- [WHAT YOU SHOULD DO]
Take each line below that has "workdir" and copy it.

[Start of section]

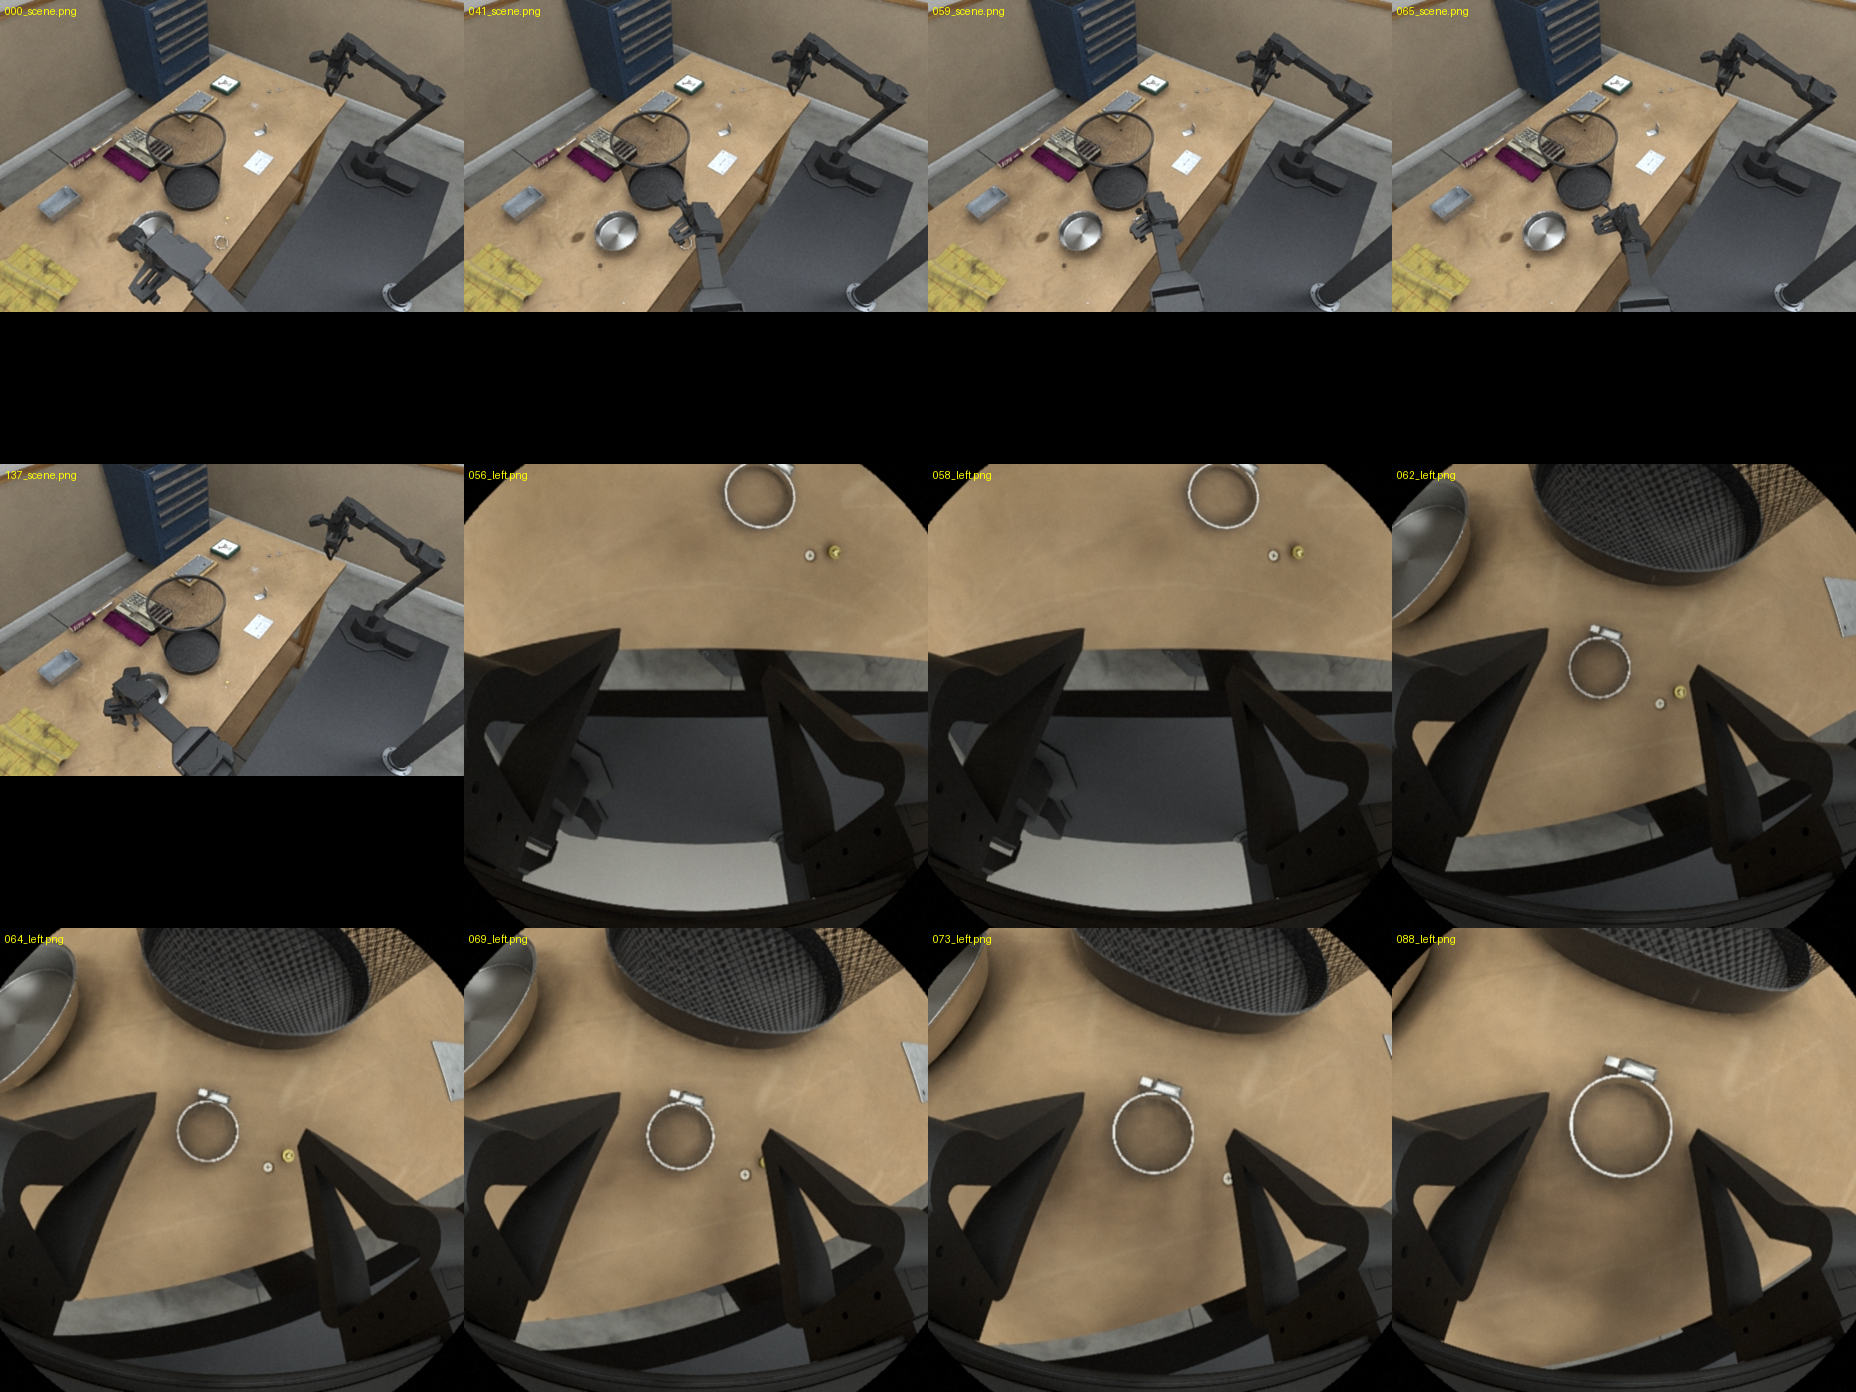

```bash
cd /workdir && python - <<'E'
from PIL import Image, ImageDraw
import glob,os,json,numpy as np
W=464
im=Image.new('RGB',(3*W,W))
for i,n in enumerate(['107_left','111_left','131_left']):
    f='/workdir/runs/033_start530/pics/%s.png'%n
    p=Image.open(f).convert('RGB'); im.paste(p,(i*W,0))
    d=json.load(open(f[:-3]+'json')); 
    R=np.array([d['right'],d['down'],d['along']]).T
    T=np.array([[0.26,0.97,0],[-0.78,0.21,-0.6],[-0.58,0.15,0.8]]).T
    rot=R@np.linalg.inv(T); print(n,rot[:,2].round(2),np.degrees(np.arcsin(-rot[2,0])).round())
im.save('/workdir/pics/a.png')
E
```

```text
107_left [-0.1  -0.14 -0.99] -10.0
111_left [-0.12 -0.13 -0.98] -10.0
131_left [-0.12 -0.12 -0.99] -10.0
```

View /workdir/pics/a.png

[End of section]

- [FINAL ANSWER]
cd /workdir && python - <<'E'
    f='/workdir/runs/033_start530/pics/%s.png'%n
im.save('/workdir/pics/a.png')
View /workdir/pics/a.png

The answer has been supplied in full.